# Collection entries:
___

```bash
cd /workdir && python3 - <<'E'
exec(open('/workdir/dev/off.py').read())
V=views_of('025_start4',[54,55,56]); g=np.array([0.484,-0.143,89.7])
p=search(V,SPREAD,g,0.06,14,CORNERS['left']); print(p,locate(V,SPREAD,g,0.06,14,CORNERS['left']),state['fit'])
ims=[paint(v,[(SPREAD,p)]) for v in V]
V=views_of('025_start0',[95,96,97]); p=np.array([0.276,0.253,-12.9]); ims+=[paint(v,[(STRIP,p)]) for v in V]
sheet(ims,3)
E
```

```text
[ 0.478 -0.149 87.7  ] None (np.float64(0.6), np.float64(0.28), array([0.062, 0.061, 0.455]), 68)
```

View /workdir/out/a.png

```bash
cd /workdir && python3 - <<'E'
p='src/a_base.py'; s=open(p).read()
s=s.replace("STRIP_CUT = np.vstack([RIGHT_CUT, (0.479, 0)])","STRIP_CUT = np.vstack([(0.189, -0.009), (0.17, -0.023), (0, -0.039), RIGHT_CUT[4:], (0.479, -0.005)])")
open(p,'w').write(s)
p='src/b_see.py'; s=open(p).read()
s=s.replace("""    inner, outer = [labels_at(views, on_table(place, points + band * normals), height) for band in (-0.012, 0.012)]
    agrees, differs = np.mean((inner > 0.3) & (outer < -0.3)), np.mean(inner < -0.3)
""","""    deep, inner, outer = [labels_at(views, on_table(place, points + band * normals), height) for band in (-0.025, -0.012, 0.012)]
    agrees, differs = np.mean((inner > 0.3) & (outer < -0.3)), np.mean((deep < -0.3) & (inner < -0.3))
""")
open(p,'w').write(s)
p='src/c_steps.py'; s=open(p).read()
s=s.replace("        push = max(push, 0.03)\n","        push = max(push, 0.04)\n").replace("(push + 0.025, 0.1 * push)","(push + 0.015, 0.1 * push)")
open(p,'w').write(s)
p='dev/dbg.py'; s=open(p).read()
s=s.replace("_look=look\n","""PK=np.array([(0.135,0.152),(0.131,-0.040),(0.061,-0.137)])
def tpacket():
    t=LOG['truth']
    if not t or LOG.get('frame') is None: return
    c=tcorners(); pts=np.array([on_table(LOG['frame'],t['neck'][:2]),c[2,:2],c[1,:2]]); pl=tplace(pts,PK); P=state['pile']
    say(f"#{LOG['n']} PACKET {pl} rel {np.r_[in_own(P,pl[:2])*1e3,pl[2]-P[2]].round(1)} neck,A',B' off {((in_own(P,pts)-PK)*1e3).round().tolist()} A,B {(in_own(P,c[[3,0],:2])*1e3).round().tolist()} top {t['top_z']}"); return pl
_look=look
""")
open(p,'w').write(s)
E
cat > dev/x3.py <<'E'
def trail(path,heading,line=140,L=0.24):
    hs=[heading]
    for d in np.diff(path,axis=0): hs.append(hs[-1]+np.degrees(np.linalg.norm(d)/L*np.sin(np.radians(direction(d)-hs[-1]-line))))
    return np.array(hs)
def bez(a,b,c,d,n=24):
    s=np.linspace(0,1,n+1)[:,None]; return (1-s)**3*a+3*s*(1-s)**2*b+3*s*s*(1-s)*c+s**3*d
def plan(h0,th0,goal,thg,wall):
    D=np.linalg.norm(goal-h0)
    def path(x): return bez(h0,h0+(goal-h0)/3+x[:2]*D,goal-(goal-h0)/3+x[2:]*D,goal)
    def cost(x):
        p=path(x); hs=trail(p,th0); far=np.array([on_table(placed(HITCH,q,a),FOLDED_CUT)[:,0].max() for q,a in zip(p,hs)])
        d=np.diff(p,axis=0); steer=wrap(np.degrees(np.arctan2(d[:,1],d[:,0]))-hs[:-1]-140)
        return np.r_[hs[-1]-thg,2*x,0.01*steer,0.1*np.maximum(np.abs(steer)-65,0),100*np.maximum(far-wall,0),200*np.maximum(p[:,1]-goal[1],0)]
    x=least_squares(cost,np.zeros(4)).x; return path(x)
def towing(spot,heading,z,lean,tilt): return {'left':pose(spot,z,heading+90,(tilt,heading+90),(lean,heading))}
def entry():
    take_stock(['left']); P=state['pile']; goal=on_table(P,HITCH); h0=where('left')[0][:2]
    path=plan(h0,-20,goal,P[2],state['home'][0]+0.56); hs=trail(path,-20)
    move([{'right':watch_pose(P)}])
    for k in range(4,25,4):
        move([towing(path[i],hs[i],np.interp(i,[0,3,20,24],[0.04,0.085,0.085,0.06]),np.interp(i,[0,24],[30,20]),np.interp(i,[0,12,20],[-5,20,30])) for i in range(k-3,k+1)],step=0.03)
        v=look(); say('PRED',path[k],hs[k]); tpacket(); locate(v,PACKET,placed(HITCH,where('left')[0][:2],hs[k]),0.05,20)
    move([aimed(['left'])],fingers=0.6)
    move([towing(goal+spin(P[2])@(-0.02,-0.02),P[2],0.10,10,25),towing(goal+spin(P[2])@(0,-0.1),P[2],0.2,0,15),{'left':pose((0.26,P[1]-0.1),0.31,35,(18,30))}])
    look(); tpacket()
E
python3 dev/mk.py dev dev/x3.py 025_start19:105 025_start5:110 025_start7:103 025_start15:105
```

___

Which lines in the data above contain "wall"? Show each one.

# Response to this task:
def plan(h0,th0,goal,thg,wall):
        return np.r_[hs[-1]-thg,2*x,0.01*steer,0.1*np.maximum(np.abs(steer)-65,0),100*np.maximum(far-wall,0),200*np.maximum(p[:,1]-goal[1],0)]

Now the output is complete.